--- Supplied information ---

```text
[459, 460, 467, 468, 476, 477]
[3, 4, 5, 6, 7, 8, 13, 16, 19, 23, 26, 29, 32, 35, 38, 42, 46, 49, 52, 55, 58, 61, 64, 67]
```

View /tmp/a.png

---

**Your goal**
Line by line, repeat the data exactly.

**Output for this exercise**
```text
[459, 460, 467, 468, 476, 477]
[3, 4, 5, 6, 7, 8, 13, 16, 19, 23, 26, 29, 32, 35, 38, 42, 46, 49, 52, 55, 58, 61, 64, 67]
```

View /tmp/a.png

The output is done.